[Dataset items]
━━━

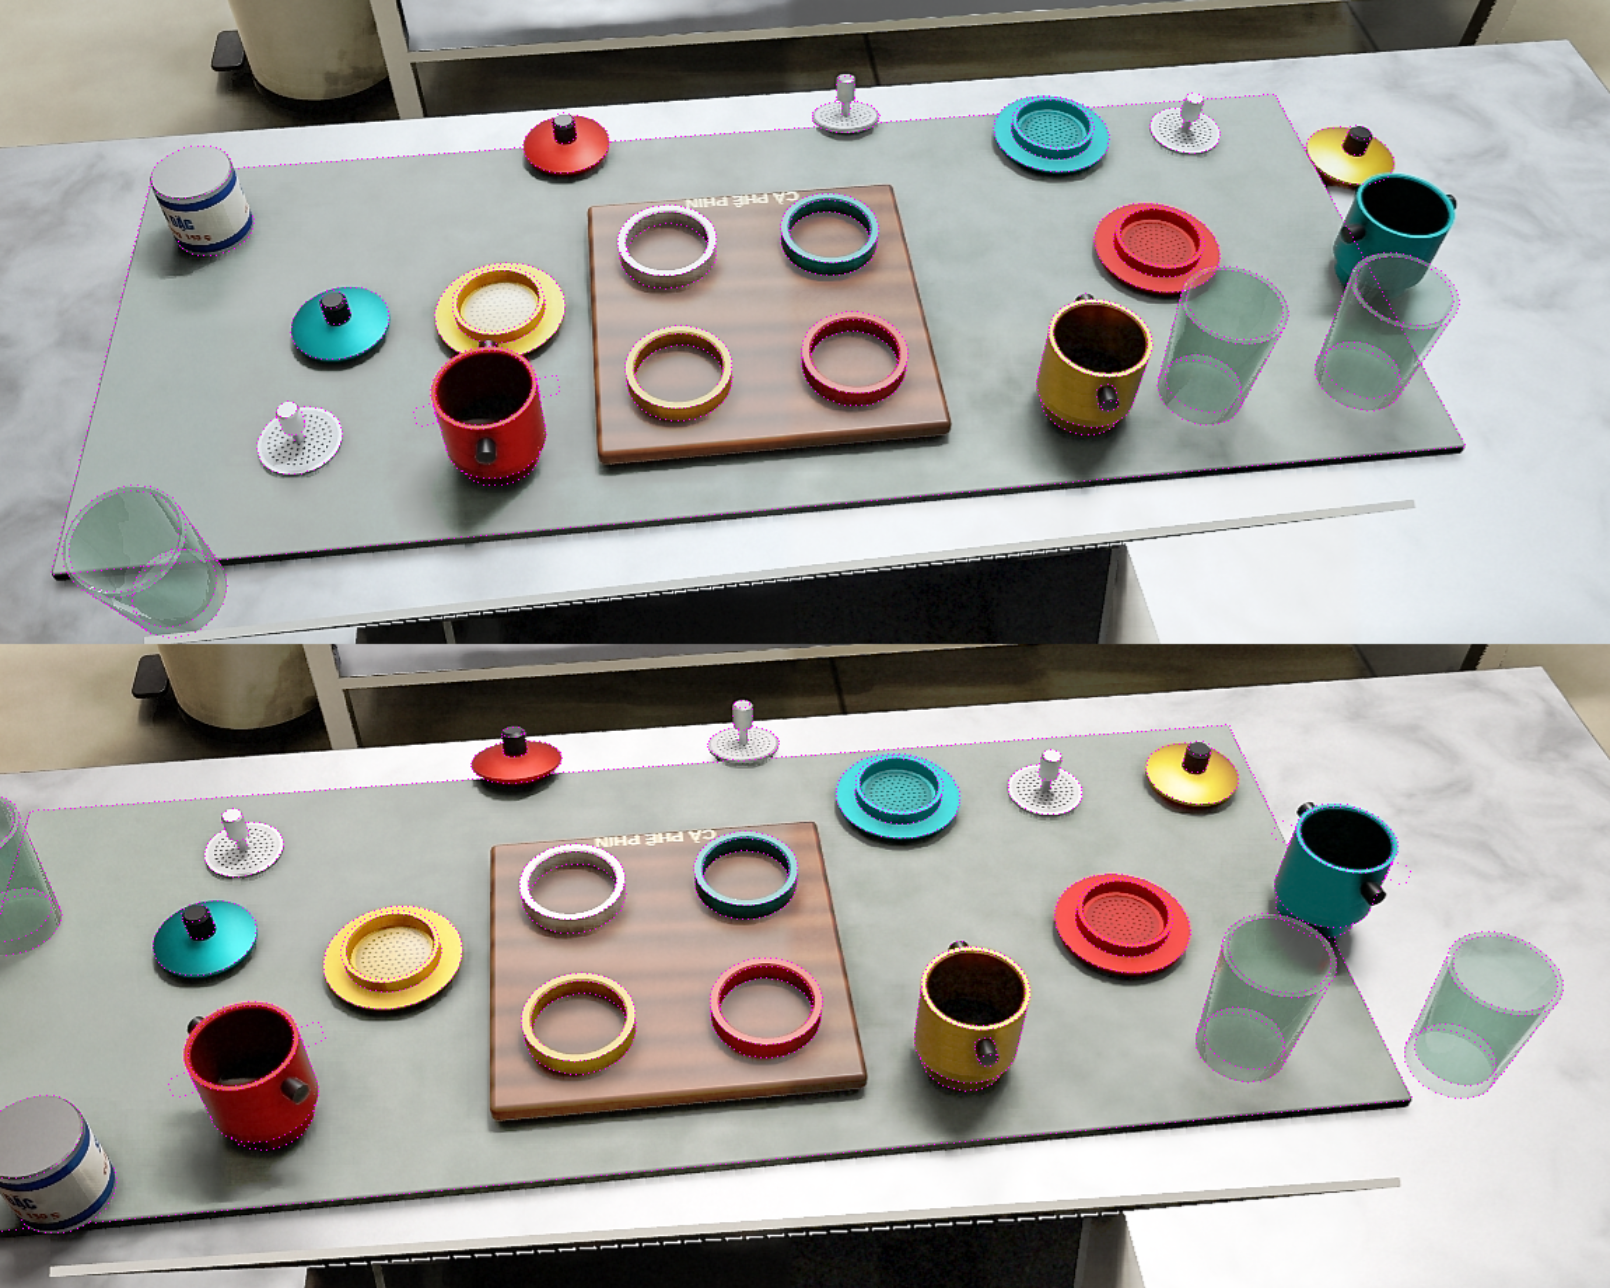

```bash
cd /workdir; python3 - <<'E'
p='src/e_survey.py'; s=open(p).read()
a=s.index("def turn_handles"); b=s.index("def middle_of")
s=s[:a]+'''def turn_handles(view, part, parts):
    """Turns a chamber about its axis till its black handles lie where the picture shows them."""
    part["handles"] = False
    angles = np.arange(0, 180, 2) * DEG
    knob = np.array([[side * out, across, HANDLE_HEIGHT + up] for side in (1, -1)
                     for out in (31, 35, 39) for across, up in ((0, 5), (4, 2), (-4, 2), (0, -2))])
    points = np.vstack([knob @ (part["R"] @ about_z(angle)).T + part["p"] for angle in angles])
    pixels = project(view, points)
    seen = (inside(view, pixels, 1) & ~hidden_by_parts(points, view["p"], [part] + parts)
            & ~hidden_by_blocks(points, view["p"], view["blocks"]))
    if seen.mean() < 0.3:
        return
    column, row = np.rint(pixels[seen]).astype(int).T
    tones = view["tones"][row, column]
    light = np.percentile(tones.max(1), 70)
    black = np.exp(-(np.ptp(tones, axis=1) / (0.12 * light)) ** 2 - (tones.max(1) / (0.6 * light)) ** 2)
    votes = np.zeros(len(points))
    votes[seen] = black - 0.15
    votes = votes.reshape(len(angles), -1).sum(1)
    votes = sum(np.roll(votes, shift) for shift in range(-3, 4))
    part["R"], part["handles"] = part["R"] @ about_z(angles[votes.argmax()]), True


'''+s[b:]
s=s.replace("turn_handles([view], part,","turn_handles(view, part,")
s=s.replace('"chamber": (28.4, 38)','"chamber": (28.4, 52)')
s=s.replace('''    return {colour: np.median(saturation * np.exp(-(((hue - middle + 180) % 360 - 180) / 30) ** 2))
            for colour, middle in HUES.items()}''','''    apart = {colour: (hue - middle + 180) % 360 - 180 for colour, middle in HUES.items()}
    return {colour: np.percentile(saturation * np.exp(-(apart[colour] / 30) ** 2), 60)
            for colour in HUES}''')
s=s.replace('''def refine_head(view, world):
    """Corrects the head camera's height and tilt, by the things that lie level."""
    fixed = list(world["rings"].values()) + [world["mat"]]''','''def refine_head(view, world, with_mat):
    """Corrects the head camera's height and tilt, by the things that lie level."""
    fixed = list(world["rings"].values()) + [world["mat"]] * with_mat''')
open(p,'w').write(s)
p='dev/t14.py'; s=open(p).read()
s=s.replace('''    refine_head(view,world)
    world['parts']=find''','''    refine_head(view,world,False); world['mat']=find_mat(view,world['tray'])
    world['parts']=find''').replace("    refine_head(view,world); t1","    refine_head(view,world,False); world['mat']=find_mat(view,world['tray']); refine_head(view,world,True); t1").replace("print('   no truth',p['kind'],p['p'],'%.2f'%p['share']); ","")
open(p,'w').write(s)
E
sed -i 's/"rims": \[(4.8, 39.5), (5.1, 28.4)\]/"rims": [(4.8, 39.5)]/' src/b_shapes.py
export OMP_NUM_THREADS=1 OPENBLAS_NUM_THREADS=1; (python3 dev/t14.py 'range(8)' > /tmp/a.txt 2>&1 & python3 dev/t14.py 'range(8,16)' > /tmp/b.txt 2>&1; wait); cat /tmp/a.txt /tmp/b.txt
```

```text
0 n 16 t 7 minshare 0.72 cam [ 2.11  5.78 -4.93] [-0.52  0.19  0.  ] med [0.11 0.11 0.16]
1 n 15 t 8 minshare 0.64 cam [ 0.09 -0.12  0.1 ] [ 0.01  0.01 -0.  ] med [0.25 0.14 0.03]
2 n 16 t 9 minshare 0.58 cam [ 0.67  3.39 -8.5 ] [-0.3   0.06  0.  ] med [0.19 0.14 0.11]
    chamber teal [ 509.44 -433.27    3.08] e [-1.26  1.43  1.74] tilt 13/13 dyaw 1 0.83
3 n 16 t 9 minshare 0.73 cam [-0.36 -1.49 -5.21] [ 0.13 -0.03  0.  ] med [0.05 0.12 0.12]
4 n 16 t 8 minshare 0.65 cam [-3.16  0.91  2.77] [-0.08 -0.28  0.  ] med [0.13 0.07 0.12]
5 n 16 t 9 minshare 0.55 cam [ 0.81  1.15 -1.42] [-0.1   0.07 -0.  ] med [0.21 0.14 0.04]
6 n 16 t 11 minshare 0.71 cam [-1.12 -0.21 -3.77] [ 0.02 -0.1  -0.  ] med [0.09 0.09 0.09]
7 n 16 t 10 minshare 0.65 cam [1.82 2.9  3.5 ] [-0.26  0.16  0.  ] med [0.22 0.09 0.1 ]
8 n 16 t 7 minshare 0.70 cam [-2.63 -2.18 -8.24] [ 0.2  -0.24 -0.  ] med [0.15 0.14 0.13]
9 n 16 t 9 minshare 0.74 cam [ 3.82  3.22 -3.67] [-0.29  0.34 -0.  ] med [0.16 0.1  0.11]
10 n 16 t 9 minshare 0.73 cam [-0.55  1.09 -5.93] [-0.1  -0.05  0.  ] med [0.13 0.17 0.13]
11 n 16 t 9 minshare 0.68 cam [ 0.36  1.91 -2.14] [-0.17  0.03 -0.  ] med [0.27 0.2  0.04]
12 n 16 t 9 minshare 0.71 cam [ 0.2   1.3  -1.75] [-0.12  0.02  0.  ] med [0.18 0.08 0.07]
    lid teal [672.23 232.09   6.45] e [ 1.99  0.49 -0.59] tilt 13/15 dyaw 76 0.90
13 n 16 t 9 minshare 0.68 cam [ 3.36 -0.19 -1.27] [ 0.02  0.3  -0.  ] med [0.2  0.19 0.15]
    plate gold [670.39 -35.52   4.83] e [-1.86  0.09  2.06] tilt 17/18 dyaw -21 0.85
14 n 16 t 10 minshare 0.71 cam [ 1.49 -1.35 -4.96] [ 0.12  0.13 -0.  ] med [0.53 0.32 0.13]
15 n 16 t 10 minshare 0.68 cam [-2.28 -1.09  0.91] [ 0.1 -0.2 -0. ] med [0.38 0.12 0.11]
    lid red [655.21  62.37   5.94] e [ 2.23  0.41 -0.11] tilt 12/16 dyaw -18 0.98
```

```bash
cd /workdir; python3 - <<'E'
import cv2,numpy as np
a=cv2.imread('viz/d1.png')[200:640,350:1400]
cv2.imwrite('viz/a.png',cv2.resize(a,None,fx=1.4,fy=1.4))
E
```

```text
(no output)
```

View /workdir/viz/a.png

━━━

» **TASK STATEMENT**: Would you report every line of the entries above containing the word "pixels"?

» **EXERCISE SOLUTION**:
    pixels = project(view, points)
    seen = (inside(view, pixels, 1) & ~hidden_by_parts(points, view["p"], [part] + parts)
    column, row = np.rint(pixels[seen]).astype(int).T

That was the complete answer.